The proposed Bridlewood development consists of five parcels totaling some 688 acres and is located east of Highway 41 and south of Northwest 174th Avenue. The lots in the proposed planned development consist of 70-foot X 100-foot lots and 100-foot X 100-foot lots spread throughout the entire property. A portion of the property has an existing plat that was recorded in 1925 made up of 1,440 single-family 25-foot X 100-foot lots.

Residents expressed alarm about school overcrowding, traffic congestion, insufficient infrastructure, increased sewage requirements and increased burden on police and fire services should the development be approved. Following over two hours of presentations by JBPro Director of Engineering Chris Potts and City staff, along with numerous questions and public comments from residents, the Board voted to delay a final decision on the planned development until their next meeting on Sept. 27.

Because the original plat had never been abandoned, existing property rights allow the developer to build on the pre-existing plat approved in 1925, which would allow for more homes on the rest of the property following an approved 2005 plan, pushing the number of homes to 2,240.

City staff said that the updated planned development includes requirements and amenities which do not exist under the current planned development.
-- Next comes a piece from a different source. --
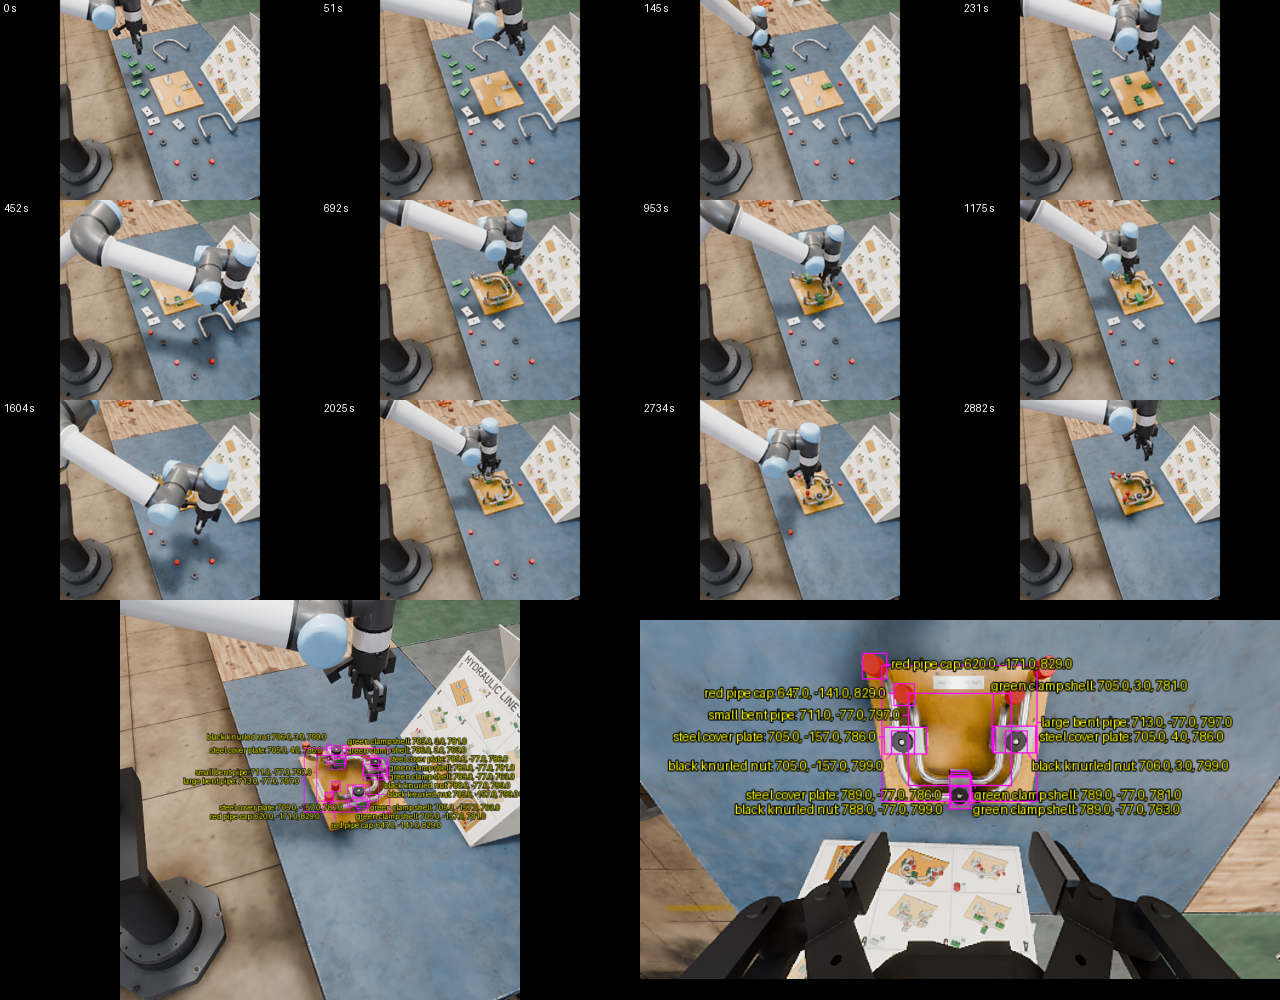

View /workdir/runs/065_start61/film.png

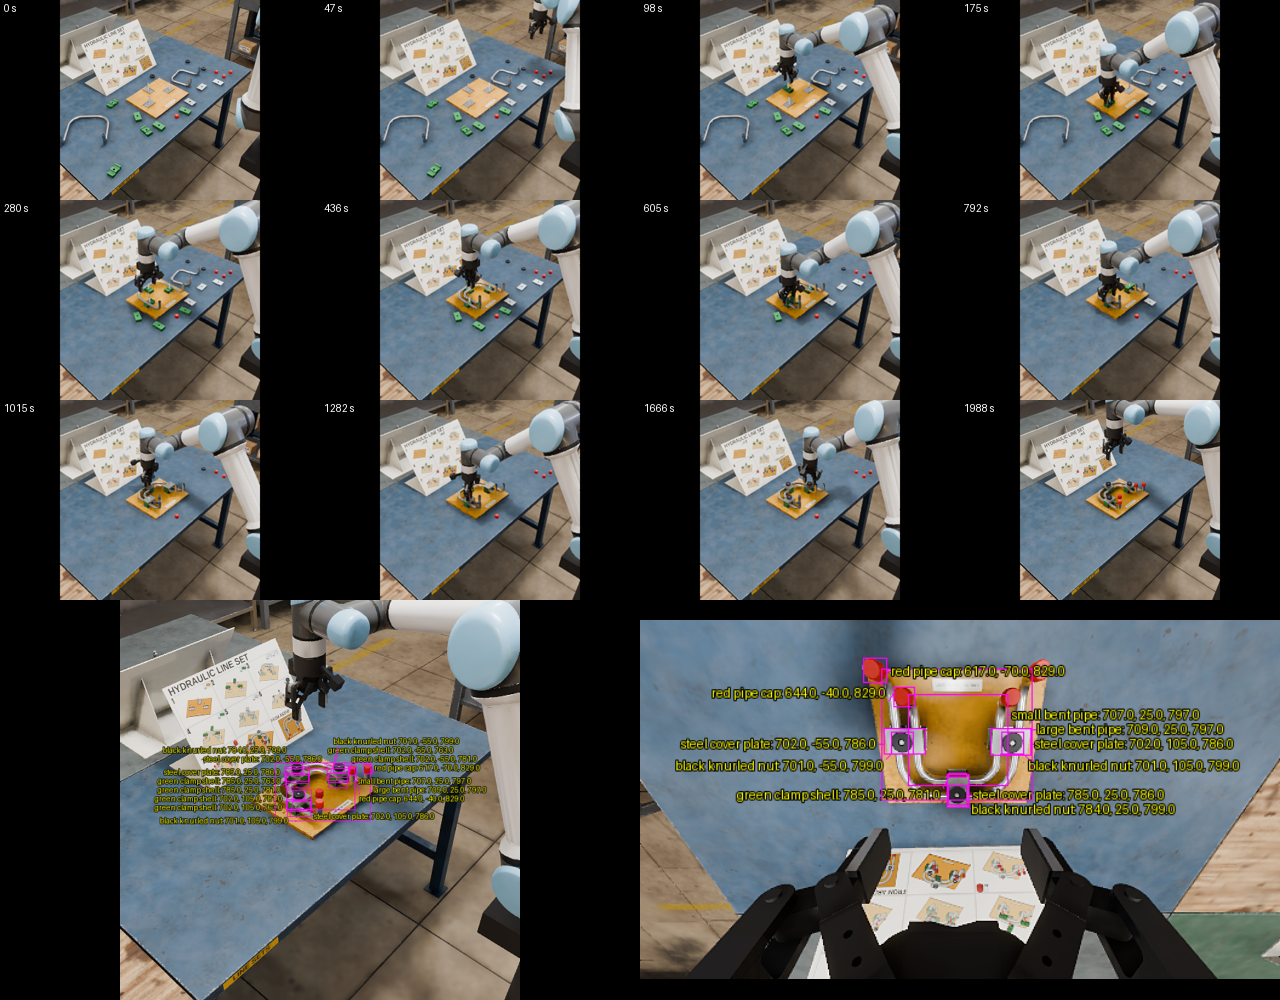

Items that have been added to the new proposed planned development include a minimum single-family home size, setback requirements, residential design standards, requirements for exterior elevations, landscaping requirements and a large number of parks and open space.

The City Commission will be considering the results of a recently completed impact fee study and will likely institute new impact fees for water, sewer, parks and recreation, roadways, and general services which includes public safety. The impact fees are to pay for costs associated with new development.

“The developer has agreed to incur the proposed higher impact fees, if implemented,” said High Springs spokesperson Kevin Mangan. “If the Bridlewood Planned Development does not get approval and the developer builds to the previous plat requirements, he may not be required to pay the higher impact fees.”

As an example of the difference between what the developer would pay under the previous plat, Mangan pointed out that the water impact fee is currently $250. “Under the proposed impact fees, the same impact fee is anticipated to be a minimum of $3,630 and a maximum of $8,150,” he said.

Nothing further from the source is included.